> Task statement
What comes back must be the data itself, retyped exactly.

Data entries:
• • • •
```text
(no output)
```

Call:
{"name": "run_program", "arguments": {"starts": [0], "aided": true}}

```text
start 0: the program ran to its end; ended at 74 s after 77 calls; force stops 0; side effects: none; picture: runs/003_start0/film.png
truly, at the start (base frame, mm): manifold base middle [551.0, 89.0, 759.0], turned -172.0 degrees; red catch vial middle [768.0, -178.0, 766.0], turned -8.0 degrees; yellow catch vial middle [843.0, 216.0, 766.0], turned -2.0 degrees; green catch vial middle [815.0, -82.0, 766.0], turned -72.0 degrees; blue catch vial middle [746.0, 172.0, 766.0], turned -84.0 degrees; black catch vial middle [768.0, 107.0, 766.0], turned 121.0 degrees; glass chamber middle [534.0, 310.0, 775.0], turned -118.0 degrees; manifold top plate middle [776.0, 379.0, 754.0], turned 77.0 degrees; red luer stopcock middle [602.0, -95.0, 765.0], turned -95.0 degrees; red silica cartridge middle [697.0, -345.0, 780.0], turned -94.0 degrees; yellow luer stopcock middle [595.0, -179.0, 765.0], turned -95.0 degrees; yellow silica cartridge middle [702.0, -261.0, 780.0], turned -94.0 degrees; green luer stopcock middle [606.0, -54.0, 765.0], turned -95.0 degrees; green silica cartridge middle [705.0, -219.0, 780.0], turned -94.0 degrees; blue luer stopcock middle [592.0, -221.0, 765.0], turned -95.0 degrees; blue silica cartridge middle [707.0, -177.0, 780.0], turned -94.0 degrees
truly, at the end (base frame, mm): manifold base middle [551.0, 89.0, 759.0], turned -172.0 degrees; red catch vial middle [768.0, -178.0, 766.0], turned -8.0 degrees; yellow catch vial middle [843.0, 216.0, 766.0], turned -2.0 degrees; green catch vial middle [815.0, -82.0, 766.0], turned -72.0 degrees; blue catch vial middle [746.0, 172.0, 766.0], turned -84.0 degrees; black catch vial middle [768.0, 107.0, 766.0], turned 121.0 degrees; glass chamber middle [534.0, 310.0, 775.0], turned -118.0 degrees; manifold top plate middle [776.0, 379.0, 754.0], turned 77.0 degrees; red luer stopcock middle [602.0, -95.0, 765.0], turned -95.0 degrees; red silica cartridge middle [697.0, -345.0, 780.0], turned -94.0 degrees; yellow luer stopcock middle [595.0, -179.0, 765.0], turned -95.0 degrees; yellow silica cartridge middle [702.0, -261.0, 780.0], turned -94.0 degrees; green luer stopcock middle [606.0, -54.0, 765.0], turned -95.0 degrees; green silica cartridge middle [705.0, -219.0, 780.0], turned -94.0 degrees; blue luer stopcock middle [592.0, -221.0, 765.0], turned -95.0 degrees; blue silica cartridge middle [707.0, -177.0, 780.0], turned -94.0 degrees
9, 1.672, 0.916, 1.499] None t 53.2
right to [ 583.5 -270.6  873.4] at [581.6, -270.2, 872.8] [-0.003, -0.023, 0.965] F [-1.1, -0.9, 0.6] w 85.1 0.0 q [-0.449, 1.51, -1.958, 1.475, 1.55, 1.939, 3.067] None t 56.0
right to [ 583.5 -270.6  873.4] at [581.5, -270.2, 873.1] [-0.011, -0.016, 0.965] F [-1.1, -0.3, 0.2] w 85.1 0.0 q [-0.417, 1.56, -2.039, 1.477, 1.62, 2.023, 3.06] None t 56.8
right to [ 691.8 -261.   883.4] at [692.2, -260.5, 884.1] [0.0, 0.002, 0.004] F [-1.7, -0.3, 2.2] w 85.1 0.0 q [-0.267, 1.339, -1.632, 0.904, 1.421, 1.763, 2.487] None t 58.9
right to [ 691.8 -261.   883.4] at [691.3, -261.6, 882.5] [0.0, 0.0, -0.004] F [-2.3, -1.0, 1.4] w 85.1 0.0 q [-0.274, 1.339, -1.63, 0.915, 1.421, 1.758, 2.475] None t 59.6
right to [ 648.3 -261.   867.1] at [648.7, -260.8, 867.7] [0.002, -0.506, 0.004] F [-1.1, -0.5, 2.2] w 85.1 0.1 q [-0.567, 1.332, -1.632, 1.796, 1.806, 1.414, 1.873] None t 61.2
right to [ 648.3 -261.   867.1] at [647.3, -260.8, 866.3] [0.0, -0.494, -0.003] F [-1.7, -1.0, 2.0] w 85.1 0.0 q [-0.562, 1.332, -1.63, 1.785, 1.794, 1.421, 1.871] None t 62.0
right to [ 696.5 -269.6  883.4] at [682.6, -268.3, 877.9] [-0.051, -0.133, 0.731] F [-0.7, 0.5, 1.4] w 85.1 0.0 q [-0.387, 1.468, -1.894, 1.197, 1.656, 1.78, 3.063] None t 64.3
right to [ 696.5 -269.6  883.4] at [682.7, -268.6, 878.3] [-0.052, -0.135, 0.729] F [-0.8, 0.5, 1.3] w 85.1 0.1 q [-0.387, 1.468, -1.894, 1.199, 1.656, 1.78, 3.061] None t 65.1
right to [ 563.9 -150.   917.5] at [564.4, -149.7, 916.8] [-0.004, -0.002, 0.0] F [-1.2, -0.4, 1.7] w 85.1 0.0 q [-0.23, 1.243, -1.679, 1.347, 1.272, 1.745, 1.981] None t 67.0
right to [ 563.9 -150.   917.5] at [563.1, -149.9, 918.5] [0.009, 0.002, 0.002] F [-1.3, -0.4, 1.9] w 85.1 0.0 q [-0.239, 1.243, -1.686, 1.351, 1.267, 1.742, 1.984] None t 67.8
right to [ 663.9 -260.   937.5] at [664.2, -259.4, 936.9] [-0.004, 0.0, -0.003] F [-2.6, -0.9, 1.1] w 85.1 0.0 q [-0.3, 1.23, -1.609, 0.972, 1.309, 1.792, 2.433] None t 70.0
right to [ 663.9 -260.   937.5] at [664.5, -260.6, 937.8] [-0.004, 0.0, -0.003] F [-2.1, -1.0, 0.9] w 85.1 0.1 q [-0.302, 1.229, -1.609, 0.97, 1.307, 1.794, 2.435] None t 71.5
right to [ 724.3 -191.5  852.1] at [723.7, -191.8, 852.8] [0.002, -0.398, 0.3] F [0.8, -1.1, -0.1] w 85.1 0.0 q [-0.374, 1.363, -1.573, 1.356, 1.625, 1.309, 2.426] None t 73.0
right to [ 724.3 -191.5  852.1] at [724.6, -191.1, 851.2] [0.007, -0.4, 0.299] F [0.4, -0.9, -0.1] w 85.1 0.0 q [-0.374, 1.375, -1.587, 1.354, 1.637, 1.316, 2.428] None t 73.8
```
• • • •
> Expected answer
```text
(no output)
```

Call:
{"name": "run_program", "arguments": {"starts": [0], "aided": true}}

```text
start 0: the program ran to its end; ended at 74 s after 77 calls; force stops 0; side effects: none; picture: runs/003_start0/film.png
truly, at the start (base frame, mm): manifold base middle [551.0, 89.0, 759.0], turned -172.0 degrees; red catch vial middle [768.0, -178.0, 766.0], turned -8.0 degrees; yellow catch vial middle [843.0, 216.0, 766.0], turned -2.0 degrees; green catch vial middle [815.0, -82.0, 766.0], turned -72.0 degrees; blue catch vial middle [746.0, 172.0, 766.0], turned -84.0 degrees; black catch vial middle [768.0, 107.0, 766.0], turned 121.0 degrees; glass chamber middle [534.0, 310.0, 775.0], turned -118.0 degrees; manifold top plate middle [776.0, 379.0, 754.0], turned 77.0 degrees; red luer stopcock middle [602.0, -95.0, 765.0], turned -95.0 degrees; red silica cartridge middle [697.0, -345.0, 780.0], turned -94.0 degrees; yellow luer stopcock middle [595.0, -179.0, 765.0], turned -95.0 degrees; yellow silica cartridge middle [702.0, -261.0, 780.0], turned -94.0 degrees; green luer stopcock middle [606.0, -54.0, 765.0], turned -95.0 degrees; green silica cartridge middle [705.0, -219.0, 780.0], turned -94.0 degrees; blue luer stopcock middle [592.0, -221.0, 765.0], turned -95.0 degrees; blue silica cartridge middle [707.0, -177.0, 780.0], turned -94.0 degrees
truly, at the end (base frame, mm): manifold base middle [551.0, 89.0, 759.0], turned -172.0 degrees; red catch vial middle [768.0, -178.0, 766.0], turned -8.0 degrees; yellow catch vial middle [843.0, 216.0, 766.0], turned -2.0 degrees; green catch vial middle [815.0, -82.0, 766.0], turned -72.0 degrees; blue catch vial middle [746.0, 172.0, 766.0], turned -84.0 degrees; black catch vial middle [768.0, 107.0, 766.0], turned 121.0 degrees; glass chamber middle [534.0, 310.0, 775.0], turned -118.0 degrees; manifold top plate middle [776.0, 379.0, 754.0], turned 77.0 degrees; red luer stopcock middle [602.0, -95.0, 765.0], turned -95.0 degrees; red silica cartridge middle [697.0, -345.0, 780.0], turned -94.0 degrees; yellow luer stopcock middle [595.0, -179.0, 765.0], turned -95.0 degrees; yellow silica cartridge middle [702.0, -261.0, 780.0], turned -94.0 degrees; green luer stopcock middle [606.0, -54.0, 765.0], turned -95.0 degrees; green silica cartridge middle [705.0, -219.0, 780.0], turned -94.0 degrees; blue luer stopcock middle [592.0, -221.0, 765.0], turned -95.0 degrees; blue silica cartridge middle [707.0, -177.0, 780.0], turned -94.0 degrees
9, 1.672, 0.916, 1.499] None t 53.2
right to [ 583.5 -270.6  873.4] at [581.6, -270.2, 872.8] [-0.003, -0.023, 0.965] F [-1.1, -0.9, 0.6] w 85.1 0.0 q [-0.449, 1.51, -1.958, 1.475, 1.55, 1.939, 3.067] None t 56.0
right to [ 583.5 -270.6  873.4] at [581.5, -270.2, 873.1] [-0.011, -0.016, 0.965] F [-1.1, -0.3, 0.2] w 85.1 0.0 q [-0.417, 1.56, -2.039, 1.477, 1.62, 2.023, 3.06] None t 56.8
right to [ 691.8 -261.   883.4] at [692.2, -260.5, 884.1] [0.0, 0.002, 0.004] F [-1.7, -0.3, 2.2] w 85.1 0.0 q [-0.267, 1.339, -1.632, 0.904, 1.421, 1.763, 2.487] None t 58.9
right to [ 691.8 -261.   883.4] at [691.3, -261.6, 882.5] [0.0, 0.0, -0.004] F [-2.3, -1.0, 1.4] w 85.1 0.0 q [-0.274, 1.339, -1.63, 0.915, 1.421, 1.758, 2.475] None t 59.6
right to [ 648.3 -261.   867.1] at [648.7, -260.8, 867.7] [0.002, -0.506, 0.004] F [-1.1, -0.5, 2.2] w 85.1 0.1 q [-0.567, 1.332, -1.632, 1.796, 1.806, 1.414, 1.873] None t 61.2
right to [ 648.3 -261.   867.1] at [647.3, -260.8, 866.3] [0.0, -0.494, -0.003] F [-1.7, -1.0, 2.0] w 85.1 0.0 q [-0.562, 1.332, -1.63, 1.785, 1.794, 1.421, 1.871] None t 62.0
right to [ 696.5 -269.6  883.4] at [682.6, -268.3, 877.9] [-0.051, -0.133, 0.731] F [-0.7, 0.5, 1.4] w 85.1 0.0 q [-0.387, 1.468, -1.894, 1.197, 1.656, 1.78, 3.063] None t 64.3
right to [ 696.5 -269.6  883.4] at [682.7, -268.6, 878.3] [-0.052, -0.135, 0.729] F [-0.8, 0.5, 1.3] w 85.1 0.1 q [-0.387, 1.468, -1.894, 1.199, 1.656, 1.78, 3.061] None t 65.1
right to [ 563.9 -150.   917.5] at [564.4, -149.7, 916.8] [-0.004, -0.002, 0.0] F [-1.2, -0.4, 1.7] w 85.1 0.0 q [-0.23, 1.243, -1.679, 1.347, 1.272, 1.745, 1.981] None t 67.0
right to [ 563.9 -150.   917.5] at [563.1, -149.9, 918.5] [0.009, 0.002, 0.002] F [-1.3, -0.4, 1.9] w 85.1 0.0 q [-0.239, 1.243, -1.686, 1.351, 1.267, 1.742, 1.984] None t 67.8
right to [ 663.9 -260.   937.5] at [664.2, -259.4, 936.9] [-0.004, 0.0, -0.003] F [-2.6, -0.9, 1.1] w 85.1 0.0 q [-0.3, 1.23, -1.609, 0.972, 1.309, 1.792, 2.433] None t 70.0
right to [ 663.9 -260.   937.5] at [664.5, -260.6, 937.8] [-0.004, 0.0, -0.003] F [-2.1, -1.0, 0.9] w 85.1 0.1 q [-0.302, 1.229, -1.609, 0.97, 1.307, 1.794, 2.435] None t 71.5
right to [ 724.3 -191.5  852.1] at [723.7, -191.8, 852.8] [0.002, -0.398, 0.3] F [0.8, -1.1, -0.1] w 85.1 0.0 q [-0.374, 1.363, -1.573, 1.356, 1.625, 1.309, 2.426] None t 73.0
right to [ 724.3 -191.5  852.1] at [724.6, -191.1, 851.2] [0.007, -0.4, 0.299] F [0.4, -0.9, -0.1] w 85.1 0.0 q [-0.374, 1.375, -1.587, 1.354, 1.637, 1.316, 2.428] None t 73.8
```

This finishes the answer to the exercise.